Sunday 12 April 2009

Tell me where all past years are

According to proper boffins such as Stephen Hawkings time travel isn't necessarily impossible but the mere fact that we've never met any time travellers coming back to check out the 21st century probably means we don't invent time travel. I can't remember where I first heard it but isn't it a great theory that this is what UFOs are? The most common occupants of UFOs are Greys and it's easy to see them as what humans might evolve into in a few thousand years. Big brains on spindly, hairless little bodies. The result of a species separated by technology from a world polluted by all the crap we're constantly hearing about and maybe a few nuclear wars as well? Why don't they stop and say hello? They've probably got a rule along the lines of the prime directive in Star Trek or they're worried about stepping on butterflies like in the Ray Bradbury story.

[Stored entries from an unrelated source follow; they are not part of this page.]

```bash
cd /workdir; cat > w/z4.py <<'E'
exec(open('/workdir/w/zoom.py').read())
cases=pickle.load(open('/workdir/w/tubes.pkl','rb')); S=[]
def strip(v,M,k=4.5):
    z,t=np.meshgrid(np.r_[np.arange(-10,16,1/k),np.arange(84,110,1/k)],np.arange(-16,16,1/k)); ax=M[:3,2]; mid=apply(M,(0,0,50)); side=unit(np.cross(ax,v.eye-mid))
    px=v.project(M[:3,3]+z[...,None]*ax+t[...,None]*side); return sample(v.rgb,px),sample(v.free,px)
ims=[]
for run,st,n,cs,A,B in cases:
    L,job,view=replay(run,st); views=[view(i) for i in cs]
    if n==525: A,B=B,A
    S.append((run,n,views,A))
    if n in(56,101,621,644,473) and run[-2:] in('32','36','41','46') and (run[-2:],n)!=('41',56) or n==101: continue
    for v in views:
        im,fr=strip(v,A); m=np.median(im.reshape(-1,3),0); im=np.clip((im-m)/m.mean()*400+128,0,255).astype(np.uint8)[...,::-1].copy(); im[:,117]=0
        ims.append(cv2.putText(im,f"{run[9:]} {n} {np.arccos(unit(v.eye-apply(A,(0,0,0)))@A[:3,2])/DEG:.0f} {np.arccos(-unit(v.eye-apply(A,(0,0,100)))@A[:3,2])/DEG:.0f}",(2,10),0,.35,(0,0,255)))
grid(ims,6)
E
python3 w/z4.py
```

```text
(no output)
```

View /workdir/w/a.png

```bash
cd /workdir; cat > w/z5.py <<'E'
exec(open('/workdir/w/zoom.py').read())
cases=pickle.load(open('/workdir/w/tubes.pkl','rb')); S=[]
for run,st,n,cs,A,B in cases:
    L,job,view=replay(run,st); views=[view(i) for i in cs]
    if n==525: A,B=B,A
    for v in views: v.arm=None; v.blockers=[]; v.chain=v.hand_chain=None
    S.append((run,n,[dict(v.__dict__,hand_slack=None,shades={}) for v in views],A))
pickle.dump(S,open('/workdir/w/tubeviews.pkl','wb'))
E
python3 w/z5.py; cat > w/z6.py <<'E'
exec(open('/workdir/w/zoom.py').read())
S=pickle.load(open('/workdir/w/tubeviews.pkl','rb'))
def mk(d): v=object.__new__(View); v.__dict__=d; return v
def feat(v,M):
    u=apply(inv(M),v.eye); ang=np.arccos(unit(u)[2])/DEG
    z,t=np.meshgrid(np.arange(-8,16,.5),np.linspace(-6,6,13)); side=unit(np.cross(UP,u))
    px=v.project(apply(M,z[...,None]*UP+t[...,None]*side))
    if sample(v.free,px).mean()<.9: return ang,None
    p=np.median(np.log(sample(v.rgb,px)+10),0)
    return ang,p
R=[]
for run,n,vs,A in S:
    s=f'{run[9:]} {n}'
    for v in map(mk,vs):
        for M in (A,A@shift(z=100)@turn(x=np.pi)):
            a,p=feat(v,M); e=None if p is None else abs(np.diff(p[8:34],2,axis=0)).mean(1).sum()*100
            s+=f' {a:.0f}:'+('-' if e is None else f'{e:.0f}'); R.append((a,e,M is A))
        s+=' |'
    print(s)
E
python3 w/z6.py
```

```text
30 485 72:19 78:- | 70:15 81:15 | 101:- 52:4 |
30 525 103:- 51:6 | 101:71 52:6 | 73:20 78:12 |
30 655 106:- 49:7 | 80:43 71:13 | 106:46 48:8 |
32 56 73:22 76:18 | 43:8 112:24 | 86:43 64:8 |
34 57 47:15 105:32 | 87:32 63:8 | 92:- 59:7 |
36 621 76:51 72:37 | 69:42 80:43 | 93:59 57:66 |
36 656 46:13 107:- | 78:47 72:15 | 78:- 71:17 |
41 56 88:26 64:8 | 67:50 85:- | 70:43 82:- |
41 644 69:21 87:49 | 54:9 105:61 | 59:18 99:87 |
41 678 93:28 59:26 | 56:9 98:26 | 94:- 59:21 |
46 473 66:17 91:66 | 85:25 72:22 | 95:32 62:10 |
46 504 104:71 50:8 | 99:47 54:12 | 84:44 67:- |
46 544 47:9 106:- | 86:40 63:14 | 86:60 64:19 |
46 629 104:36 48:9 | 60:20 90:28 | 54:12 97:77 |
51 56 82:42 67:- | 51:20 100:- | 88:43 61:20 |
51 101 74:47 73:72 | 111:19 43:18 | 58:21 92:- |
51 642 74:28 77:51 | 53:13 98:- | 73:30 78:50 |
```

Despite the unlikeliness of me ever hitching a ride on a time machine I have given some thought to my top destinations for a time holiday:

Ancient Rome
At some point in the reign of Hadrian, pop along to see a show at the Colosseum maybe? Check out a few second hand scroll shops, try and pick up copies of Sulla's memoirs and Claudius' Etruscan dictionary.

Monterey Pop Festival
It may seem trivial but I'd really like to see Jimi Hendrix play. Maybe this is too iconic a performance, it might be better to see him in a small club in London. Or Bob Dylan at the Manchester Free Trade Hall.

Stonehenge
Round about 3000 BC. To see what it was (is) really for. And to see it in pristine condition.

The Crucifixion
And the resurrection. Which I don't believe in, but just to make sure.

Elizabethan London
To see the medieval city in all its spiky and highly flammable glory. See Shakespeare & Co putting on a play. Eat roast boar at one of those frost fairs on the Thames. Go for a gloat at traitors gate.